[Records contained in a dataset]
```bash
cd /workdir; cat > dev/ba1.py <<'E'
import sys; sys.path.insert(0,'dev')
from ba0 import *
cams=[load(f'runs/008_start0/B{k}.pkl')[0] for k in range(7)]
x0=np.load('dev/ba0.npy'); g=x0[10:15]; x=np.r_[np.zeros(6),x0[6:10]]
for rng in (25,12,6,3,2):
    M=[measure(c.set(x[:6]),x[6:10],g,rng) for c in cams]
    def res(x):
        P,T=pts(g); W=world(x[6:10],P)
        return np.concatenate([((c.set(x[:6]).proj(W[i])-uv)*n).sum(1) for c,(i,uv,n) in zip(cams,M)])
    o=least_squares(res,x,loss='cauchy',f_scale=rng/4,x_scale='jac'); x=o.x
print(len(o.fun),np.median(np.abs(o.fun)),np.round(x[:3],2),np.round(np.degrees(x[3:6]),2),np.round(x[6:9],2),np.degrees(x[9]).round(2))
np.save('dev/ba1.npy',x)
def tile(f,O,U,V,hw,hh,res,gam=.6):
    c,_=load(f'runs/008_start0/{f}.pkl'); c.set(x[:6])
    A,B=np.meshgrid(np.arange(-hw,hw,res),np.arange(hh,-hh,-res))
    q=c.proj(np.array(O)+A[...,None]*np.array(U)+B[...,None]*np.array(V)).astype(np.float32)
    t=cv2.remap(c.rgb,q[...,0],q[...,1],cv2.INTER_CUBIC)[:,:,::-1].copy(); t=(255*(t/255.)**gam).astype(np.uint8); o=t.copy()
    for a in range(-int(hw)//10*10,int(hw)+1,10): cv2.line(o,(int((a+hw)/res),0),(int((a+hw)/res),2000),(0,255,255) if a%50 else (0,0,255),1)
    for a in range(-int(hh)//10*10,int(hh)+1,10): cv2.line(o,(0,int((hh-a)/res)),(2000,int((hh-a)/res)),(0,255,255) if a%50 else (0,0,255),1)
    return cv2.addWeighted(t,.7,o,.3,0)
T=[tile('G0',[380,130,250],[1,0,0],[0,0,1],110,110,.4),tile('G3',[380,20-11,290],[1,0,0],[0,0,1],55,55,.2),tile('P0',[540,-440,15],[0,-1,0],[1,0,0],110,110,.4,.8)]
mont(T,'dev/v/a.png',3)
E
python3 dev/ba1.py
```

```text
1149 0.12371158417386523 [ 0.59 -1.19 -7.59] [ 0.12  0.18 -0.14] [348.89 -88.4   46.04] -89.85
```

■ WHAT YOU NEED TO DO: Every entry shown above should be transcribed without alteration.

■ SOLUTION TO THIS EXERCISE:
```bash
cd /workdir; cat > dev/ba1.py <<'E'
import sys; sys.path.insert(0,'dev')
from ba0 import *
cams=[load(f'runs/008_start0/B{k}.pkl')[0] for k in range(7)]
x0=np.load('dev/ba0.npy'); g=x0[10:15]; x=np.r_[np.zeros(6),x0[6:10]]
for rng in (25,12,6,3,2):
    M=[measure(c.set(x[:6]),x[6:10],g,rng) for c in cams]
    def res(x):
        P,T=pts(g); W=world(x[6:10],P)
        return np.concatenate([((c.set(x[:6]).proj(W[i])-uv)*n).sum(1) for c,(i,uv,n) in zip(cams,M)])
    o=least_squares(res,x,loss='cauchy',f_scale=rng/4,x_scale='jac'); x=o.x
print(len(o.fun),np.median(np.abs(o.fun)),np.round(x[:3],2),np.round(np.degrees(x[3:6]),2),np.round(x[6:9],2),np.degrees(x[9]).round(2))
np.save('dev/ba1.npy',x)
def tile(f,O,U,V,hw,hh,res,gam=.6):
    c,_=load(f'runs/008_start0/{f}.pkl'); c.set(x[:6])
    A,B=np.meshgrid(np.arange(-hw,hw,res),np.arange(hh,-hh,-res))
    q=c.proj(np.array(O)+A[...,None]*np.array(U)+B[...,None]*np.array(V)).astype(np.float32)
    t=cv2.remap(c.rgb,q[...,0],q[...,1],cv2.INTER_CUBIC)[:,:,::-1].copy(); t=(255*(t/255.)**gam).astype(np.uint8); o=t.copy()
    for a in range(-int(hw)//10*10,int(hw)+1,10): cv2.line(o,(int((a+hw)/res),0),(int((a+hw)/res),2000),(0,255,255) if a%50 else (0,0,255),1)
    for a in range(-int(hh)//10*10,int(hh)+1,10): cv2.line(o,(0,int((hh-a)/res)),(2000,int((hh-a)/res)),(0,255,255) if a%50 else (0,0,255),1)
    return cv2.addWeighted(t,.7,o,.3,0)
T=[tile('G0',[380,130,250],[1,0,0],[0,0,1],110,110,.4),tile('G3',[380,20-11,290],[1,0,0],[0,0,1],55,55,.2),tile('P0',[540,-440,15],[0,-1,0],[1,0,0],110,110,.4,.8)]
mont(T,'dev/v/a.png',3)
E
python3 dev/ba1.py
```

```text
1149 0.12371158417386523 [ 0.59 -1.19 -7.59] [ 0.12  0.18 -0.14] [348.89 -88.4   46.04] -89.85
```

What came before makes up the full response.